Thinking coaches keep football-dom on its toes with their predisposition for the hitherto untried. When a player is redeployed to great effect, it usually improves the team’s collective output, resulting in an upturn in fortunes. Manchester City boss Pep Guardiola has earned a reputation for such novelty in his 14 year coaching career. The scramble for sweeper keepers similar to Manchester United’s newly signed custodian Andre Onana and veteran Bayern Munich skipper Manuel Neuer, who are more or less an extra man on the pitch because they expand the field or contract play according to their team’s requirements can be traced to former Barcelona keeper Victor Valdes who turned sweeper keeping into an art form despite obvious limitations as a shot stopper.
More tactical tinkering that worked a treat at Barcelona includes moving 5 ft 8 inch Javier Mascherano from holding midfield into central defense, switching a young Lionel Messi from an inverted winger into a number 10 and converting Daniel Alves from an attacking midfielder into the most effective wing back in football history.

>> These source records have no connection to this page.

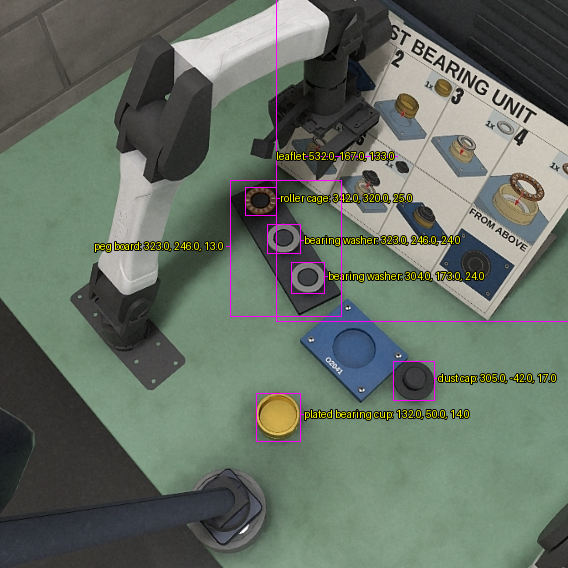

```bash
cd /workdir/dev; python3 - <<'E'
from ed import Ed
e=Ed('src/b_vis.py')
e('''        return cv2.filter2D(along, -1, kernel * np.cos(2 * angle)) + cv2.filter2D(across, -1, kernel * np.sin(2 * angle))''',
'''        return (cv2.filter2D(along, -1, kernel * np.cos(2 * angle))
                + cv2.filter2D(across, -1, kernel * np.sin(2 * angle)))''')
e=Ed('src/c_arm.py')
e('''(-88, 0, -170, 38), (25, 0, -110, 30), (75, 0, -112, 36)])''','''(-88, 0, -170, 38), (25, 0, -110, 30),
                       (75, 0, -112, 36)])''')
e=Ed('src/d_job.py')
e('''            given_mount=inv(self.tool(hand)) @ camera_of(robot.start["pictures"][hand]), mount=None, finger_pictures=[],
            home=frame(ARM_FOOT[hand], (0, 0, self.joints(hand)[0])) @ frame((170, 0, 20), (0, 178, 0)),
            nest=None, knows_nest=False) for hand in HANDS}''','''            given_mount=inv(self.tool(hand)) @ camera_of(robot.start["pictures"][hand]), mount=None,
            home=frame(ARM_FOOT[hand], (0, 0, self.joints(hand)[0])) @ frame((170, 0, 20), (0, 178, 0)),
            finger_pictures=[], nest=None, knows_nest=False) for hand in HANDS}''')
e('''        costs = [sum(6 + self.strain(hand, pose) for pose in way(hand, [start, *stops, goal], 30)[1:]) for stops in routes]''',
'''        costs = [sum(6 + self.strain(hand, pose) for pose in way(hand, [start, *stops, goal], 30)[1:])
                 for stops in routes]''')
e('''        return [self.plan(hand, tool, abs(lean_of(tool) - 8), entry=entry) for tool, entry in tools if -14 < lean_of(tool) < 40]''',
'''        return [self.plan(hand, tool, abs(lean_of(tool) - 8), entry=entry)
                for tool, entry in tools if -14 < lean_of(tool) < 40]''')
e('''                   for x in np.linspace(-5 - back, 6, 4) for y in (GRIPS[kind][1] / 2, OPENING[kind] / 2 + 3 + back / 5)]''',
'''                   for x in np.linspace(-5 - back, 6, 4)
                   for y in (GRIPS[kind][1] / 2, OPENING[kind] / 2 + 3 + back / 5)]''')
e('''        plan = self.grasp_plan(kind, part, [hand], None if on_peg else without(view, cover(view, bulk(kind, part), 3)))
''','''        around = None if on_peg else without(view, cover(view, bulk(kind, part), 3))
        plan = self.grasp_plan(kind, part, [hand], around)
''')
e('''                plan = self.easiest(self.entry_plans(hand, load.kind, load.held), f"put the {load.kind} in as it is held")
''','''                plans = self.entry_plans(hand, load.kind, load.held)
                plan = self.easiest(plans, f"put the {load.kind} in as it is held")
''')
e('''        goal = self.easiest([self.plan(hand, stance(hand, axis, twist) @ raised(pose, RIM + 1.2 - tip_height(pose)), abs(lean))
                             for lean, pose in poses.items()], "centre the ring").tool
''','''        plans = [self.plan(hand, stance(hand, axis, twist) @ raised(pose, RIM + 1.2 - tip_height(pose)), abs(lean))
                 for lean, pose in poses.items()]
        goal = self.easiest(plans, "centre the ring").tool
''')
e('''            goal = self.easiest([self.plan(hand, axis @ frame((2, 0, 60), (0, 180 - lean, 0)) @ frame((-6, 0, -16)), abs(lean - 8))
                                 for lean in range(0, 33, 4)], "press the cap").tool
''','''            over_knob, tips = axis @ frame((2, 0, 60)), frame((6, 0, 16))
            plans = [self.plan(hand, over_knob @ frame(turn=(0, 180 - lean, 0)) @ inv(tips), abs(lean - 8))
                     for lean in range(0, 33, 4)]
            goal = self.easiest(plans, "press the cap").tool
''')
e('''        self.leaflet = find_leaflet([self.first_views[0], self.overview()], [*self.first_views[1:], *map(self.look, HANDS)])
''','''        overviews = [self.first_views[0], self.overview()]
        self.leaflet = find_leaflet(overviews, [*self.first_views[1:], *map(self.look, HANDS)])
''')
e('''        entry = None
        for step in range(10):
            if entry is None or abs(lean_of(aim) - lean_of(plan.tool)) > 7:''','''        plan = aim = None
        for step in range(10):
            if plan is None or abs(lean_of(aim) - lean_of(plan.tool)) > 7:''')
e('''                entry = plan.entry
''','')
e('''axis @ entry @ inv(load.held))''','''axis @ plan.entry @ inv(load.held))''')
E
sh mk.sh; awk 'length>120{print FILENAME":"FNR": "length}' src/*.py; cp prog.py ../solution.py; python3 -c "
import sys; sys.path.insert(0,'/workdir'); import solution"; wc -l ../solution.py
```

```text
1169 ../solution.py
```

By the time the Catalan football incubator left the Camp Nou he was already a legendary coach on account of the avalanche of silverware he won in 36 months.
At Bayern Munich, Pep’s most famous innovation was the conversion of Germany’s 2014 World Cup winning captain Phillip Lahm into a deep lying midfielder.
In the Cityzens’ treble winning season, moving John Stones into midfield in a ‘Franz Beckenbauer role’ was the most inspired coaching innovation as Guardiola went about bridging an eight point Premier League deficit on Arsenal. Playing Swiss centre back Manuel Akanji as a full back in the later stages of the 2022/23 campaign despite the availability of full backs like Kyle Walker made the treble winners defense more impenetrable.Before that, the Spaniard was the first to deploy full backs in a supporting midfield role. Long before Joao Cancelo excelled in this hybrid function, Gael Glichy used to stand at the edge of the centre circle to the bewilderment of football watchers.
In the upcoming season, it’s going to be interesting to see how Trent Alexander Arnold fares if he is deployed in midfield. His assists record as a right back is way up there with Daniel Alves’ but can he replicate such numbers in a more congested part of the field where there is less time afforded to players and even less space to manipulate? If it works out, Liverpool boss Jurgen Klopp, who is short on numbers after letting Fabinho, Jordan Henderson, James Milner, Alex Oxlade Chamberlain and Naby Keita leave, will be glad to accept the plaudits.
Former Arsenal manager Arsene Wenger’s contribution to the evolution of Premier League football went beyond his innovations on diet and training regime. The Frenchman famously converted Thierry Henry from a winger into the one of the most devastating strikers the division has ever seen. Two equally inspired redeployments came in the switch of Cameroonian midfielder Lauren Etame Mayer into an uncompromising right back and pulling Ivorian Kolo Toure from midfield into a decent centre half.